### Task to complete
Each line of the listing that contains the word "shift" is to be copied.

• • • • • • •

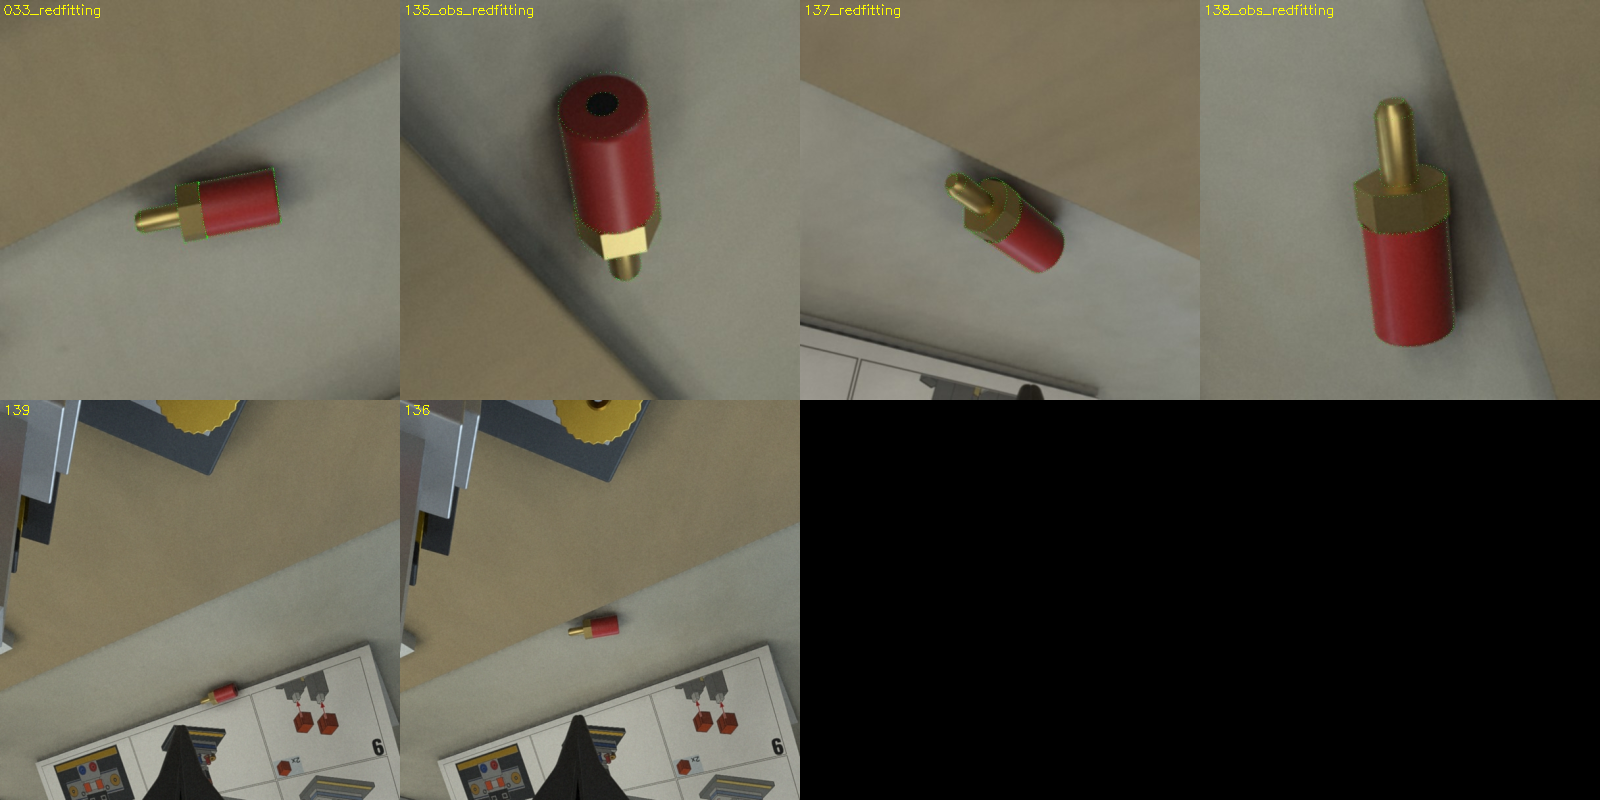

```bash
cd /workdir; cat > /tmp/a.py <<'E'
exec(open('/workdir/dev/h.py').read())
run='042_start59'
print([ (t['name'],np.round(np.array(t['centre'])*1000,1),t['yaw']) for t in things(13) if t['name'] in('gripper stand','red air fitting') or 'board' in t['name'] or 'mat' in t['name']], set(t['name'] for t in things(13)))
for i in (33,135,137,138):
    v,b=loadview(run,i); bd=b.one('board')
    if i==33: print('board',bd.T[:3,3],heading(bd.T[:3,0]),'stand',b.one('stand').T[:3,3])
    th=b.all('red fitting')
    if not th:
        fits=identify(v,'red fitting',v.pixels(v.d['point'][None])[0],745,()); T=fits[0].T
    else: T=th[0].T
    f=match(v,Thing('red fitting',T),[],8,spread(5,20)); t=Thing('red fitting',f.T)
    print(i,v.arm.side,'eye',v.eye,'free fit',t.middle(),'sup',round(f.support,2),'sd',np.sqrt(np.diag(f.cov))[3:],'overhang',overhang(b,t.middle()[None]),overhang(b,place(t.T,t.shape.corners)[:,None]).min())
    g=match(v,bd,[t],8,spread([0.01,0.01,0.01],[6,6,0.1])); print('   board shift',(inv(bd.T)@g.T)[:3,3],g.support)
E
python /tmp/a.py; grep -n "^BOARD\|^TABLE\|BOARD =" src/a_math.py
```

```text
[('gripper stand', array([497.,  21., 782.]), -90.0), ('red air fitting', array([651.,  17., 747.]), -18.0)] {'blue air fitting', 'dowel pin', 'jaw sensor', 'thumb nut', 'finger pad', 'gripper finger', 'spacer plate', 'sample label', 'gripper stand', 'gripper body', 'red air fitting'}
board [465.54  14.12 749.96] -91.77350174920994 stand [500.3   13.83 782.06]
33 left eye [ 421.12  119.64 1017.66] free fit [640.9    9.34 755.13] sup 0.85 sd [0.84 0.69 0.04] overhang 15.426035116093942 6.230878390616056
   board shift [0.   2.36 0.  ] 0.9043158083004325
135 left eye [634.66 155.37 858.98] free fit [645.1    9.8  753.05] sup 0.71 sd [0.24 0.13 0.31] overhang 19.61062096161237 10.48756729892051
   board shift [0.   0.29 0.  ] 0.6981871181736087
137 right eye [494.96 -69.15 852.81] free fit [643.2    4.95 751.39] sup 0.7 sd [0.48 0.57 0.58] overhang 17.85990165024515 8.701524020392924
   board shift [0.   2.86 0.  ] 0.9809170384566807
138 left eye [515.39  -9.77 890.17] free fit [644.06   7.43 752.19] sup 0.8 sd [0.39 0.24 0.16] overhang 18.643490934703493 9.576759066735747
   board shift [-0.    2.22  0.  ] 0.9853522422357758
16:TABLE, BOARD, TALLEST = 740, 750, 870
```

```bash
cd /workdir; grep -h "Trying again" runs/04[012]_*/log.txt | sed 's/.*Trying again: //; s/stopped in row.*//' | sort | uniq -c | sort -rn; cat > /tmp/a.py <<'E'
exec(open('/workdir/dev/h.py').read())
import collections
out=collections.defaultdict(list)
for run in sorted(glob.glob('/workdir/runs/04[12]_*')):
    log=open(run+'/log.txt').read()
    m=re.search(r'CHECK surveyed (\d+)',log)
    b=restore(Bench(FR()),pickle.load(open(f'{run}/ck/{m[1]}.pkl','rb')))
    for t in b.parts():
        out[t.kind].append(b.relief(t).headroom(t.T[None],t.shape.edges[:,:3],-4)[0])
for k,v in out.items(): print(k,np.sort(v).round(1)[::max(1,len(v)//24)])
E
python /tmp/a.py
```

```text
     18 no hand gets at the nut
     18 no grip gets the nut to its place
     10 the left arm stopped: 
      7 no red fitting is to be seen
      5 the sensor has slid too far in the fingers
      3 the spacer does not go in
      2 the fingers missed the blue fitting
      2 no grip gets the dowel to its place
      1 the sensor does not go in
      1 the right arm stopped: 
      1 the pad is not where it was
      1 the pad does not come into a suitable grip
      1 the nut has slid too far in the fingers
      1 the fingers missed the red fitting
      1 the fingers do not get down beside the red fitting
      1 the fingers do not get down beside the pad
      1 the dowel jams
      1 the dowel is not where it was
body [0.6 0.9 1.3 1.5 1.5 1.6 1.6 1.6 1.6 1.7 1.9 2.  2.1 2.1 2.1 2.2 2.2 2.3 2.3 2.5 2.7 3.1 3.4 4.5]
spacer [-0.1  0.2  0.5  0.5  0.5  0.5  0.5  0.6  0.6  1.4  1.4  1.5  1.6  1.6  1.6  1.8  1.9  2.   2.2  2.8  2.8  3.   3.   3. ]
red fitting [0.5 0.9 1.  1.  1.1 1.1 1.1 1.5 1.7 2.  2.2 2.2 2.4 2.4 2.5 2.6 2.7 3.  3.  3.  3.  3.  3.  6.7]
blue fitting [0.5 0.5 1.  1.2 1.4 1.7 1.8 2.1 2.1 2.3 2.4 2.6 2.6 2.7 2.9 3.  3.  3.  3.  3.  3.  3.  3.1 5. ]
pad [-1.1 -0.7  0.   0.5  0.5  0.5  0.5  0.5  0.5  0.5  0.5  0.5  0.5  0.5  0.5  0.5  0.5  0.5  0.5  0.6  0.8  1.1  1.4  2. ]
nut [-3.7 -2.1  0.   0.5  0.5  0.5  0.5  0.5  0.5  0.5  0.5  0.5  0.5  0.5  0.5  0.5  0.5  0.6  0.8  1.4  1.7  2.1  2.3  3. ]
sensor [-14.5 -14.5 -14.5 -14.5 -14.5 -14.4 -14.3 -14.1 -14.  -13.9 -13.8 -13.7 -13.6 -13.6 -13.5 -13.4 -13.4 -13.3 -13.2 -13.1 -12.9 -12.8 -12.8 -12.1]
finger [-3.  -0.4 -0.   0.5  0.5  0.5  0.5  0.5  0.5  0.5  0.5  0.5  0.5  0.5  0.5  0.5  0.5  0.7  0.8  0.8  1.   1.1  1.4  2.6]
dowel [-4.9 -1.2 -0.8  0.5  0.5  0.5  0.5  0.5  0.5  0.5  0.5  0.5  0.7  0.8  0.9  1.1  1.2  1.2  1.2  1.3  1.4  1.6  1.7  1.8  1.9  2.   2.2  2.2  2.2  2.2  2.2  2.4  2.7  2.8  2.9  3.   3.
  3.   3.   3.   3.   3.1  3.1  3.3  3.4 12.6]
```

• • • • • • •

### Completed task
    g=match(v,bd,[t],8,spread([0.01,0.01,0.01],[6,6,0.1])); print('   board shift',(inv(bd.T)@g.T)[:3,3],g.support)
   board shift [0.   2.36 0.  ] 0.9043158083004325
   board shift [0.   0.29 0.  ] 0.6981871181736087
   board shift [0.   2.86 0.  ] 0.9809170384566807
   board shift [-0.    2.22  0.  ] 0.9853522422357758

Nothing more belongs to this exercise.